Она ушла. Он не мог ее остановить. Она погрузила вещи в «лэндровер», который прислала за ней Надеж — стерва! — и уехала с фермы, не удосужившись даже попрощаться с Фэафилдами. Генри стоял на середине двора, вместе с тремя садовниками наблюдая, как она закидывает в машину сумки, она обняла его и забралась в машину. В кустах, откуда наблюдали за происходящим садовники, послышался сдавленный смех. Он бросил на них взгляд, не в состоянии даже прикрикнуть на них. Он чувствовал себя совершенно беспомощным.
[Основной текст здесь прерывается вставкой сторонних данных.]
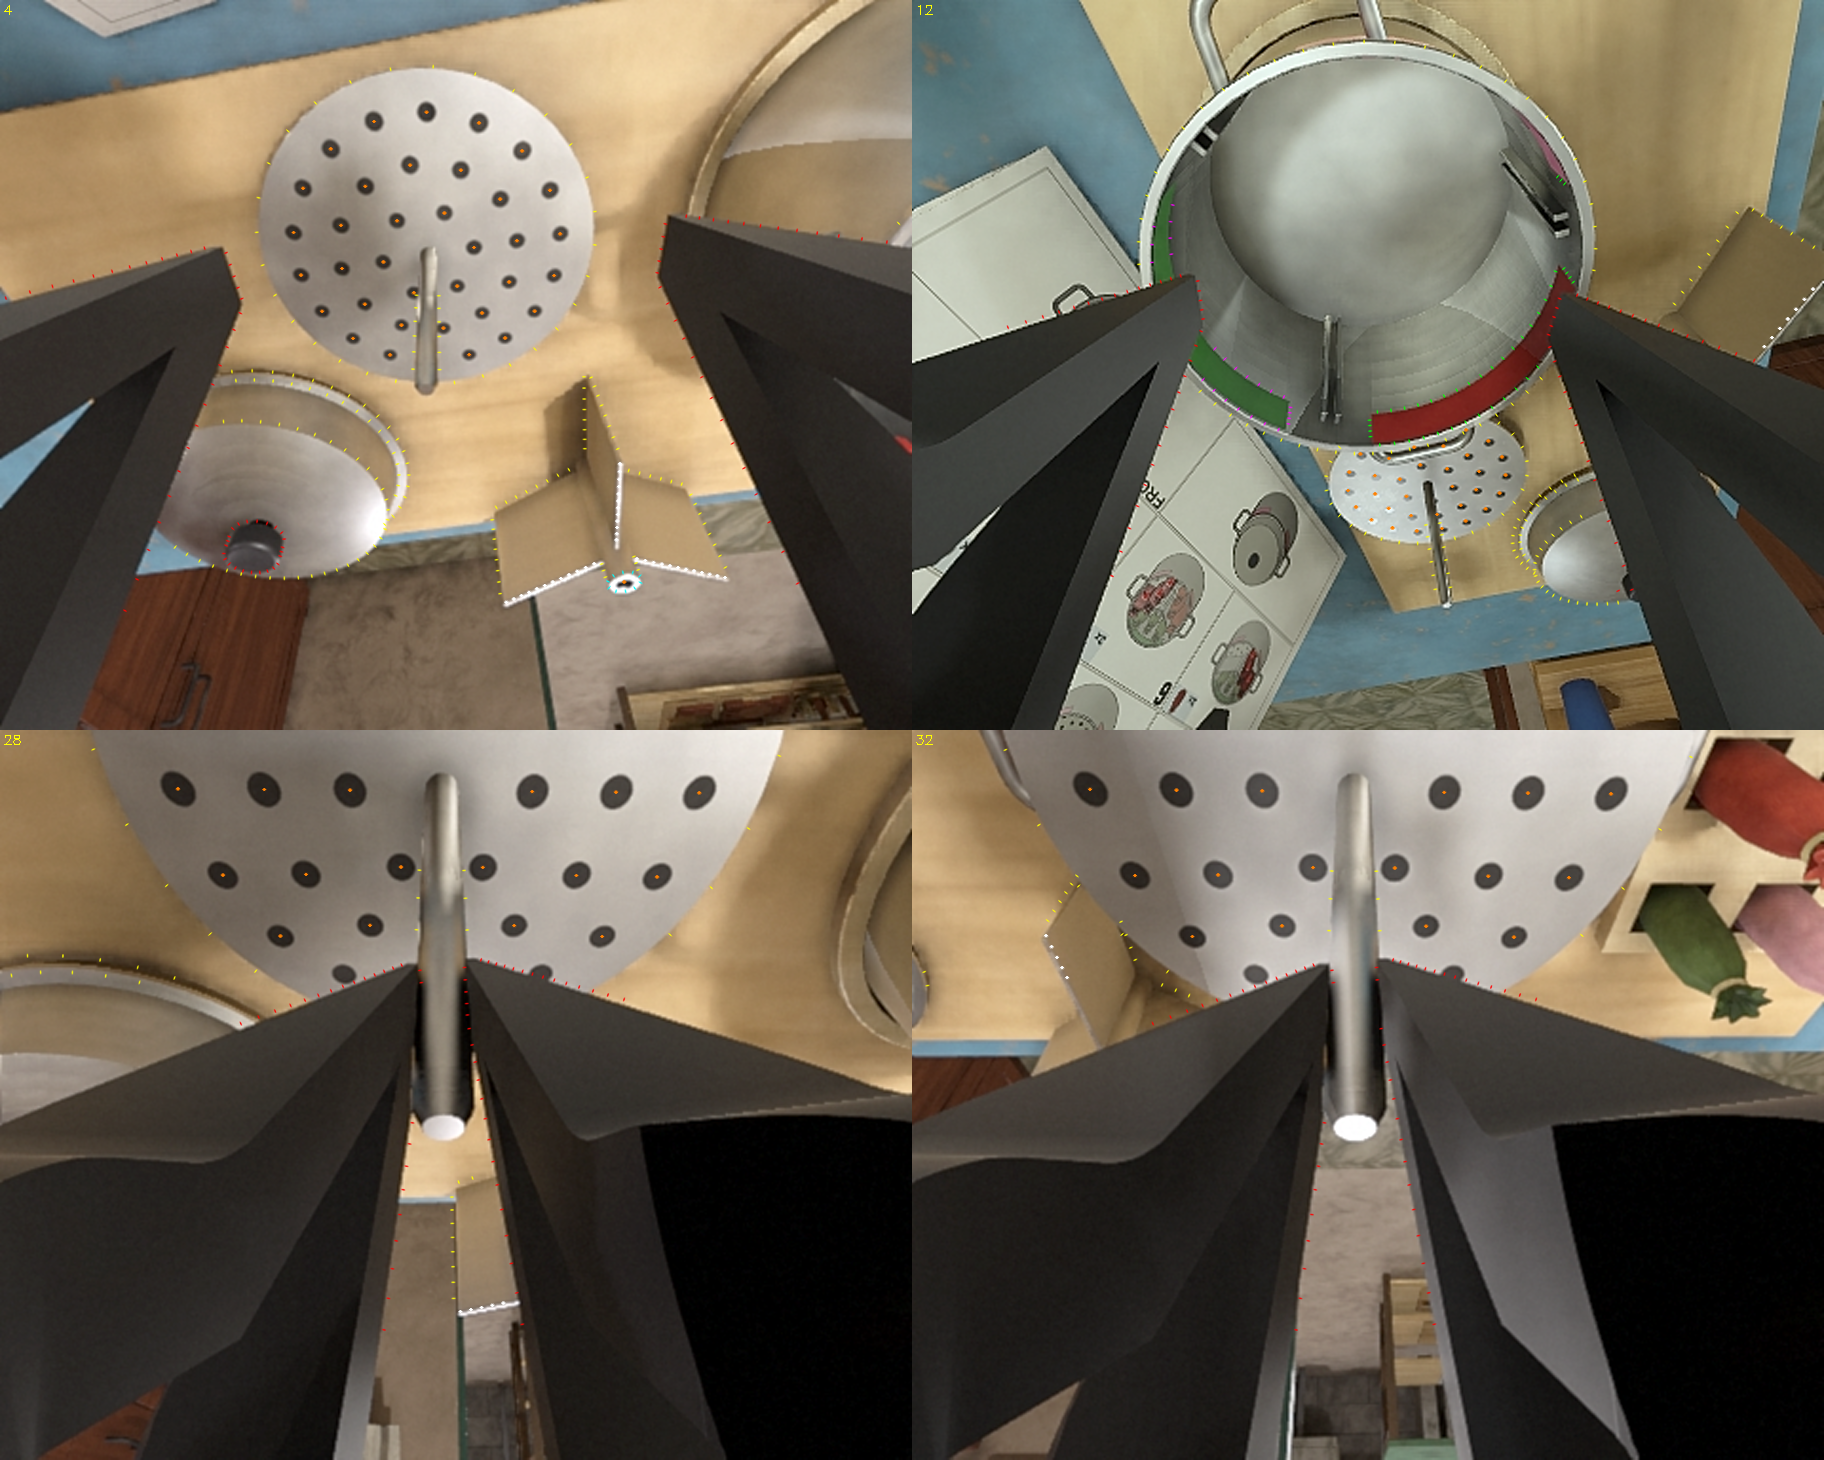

Будет нелегко. Она понимала это с самого начала. Она переехала в свободную комнату в доме Надеж — «оставайся столько, сколько тебе потребуется, дорогая» — и постаралась подумать о том, что делать дальше. Она позвонила Годсону Маримбе, и они снова встретились в кафе рядом с площадью Африка Юнити. Она уже четко знала, что ей нужно; оставалось заинтересовать его.
— Дело в том, — сказала она, помешивая свой кофе, — что ты совершенно прав. Другие владельцы галерей просто налетят, заберут все эти работы и прямиком обратно. Я не собираюсь этим заниматься, но не из-за боязни, что меня назовут чертовым стервятником, — она усмехнулась. — А потому, что сомневаюсь, сработает ли этот вариант.
— Почему нет? — спросил Годсон.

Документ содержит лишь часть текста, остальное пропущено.